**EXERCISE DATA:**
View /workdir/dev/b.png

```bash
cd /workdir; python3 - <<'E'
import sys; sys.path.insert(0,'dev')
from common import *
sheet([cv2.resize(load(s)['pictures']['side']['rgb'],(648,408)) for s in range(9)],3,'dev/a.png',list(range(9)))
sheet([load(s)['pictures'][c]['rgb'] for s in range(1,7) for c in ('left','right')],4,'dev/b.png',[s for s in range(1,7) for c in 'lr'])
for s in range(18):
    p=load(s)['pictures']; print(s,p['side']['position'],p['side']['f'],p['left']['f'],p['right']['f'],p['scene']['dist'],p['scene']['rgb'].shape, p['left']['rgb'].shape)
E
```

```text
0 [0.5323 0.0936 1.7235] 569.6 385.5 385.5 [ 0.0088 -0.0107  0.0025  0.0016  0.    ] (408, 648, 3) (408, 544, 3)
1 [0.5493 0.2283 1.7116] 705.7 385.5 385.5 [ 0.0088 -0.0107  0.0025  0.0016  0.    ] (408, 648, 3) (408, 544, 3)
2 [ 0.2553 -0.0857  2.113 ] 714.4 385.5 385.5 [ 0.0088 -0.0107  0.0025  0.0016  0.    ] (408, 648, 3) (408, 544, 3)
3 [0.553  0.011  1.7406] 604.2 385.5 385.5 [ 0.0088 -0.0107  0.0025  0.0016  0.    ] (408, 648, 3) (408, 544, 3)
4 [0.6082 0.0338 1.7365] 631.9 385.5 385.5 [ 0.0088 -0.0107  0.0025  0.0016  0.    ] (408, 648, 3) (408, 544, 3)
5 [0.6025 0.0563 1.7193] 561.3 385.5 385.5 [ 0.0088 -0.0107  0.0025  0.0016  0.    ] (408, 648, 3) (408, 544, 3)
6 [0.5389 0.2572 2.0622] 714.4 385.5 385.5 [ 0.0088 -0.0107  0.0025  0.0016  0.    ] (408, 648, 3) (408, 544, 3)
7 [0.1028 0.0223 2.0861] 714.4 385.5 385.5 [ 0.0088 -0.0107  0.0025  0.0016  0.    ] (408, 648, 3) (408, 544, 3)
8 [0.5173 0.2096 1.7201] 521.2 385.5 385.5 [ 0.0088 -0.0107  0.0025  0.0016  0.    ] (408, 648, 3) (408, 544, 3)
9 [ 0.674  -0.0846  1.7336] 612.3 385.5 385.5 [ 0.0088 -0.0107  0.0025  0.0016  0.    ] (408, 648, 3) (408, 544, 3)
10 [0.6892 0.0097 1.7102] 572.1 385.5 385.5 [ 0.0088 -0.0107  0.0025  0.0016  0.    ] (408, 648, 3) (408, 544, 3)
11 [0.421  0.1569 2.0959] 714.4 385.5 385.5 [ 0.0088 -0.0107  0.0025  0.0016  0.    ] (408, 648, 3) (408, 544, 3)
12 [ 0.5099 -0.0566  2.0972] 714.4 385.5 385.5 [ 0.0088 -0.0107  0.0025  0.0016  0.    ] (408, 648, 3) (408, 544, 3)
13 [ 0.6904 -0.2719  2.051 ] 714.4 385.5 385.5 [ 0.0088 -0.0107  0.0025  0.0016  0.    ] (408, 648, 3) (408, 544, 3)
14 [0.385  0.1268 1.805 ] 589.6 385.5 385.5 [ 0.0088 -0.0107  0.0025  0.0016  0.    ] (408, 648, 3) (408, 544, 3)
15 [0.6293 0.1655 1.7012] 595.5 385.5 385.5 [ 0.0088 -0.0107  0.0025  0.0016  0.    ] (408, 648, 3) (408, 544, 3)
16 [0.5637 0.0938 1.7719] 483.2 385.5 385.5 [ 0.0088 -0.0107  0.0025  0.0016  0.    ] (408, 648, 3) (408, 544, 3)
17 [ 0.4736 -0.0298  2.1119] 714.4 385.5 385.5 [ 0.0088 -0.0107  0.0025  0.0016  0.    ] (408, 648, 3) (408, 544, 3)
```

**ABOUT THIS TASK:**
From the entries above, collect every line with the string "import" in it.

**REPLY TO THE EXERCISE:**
import sys; sys.path.insert(0,'dev')
from common import *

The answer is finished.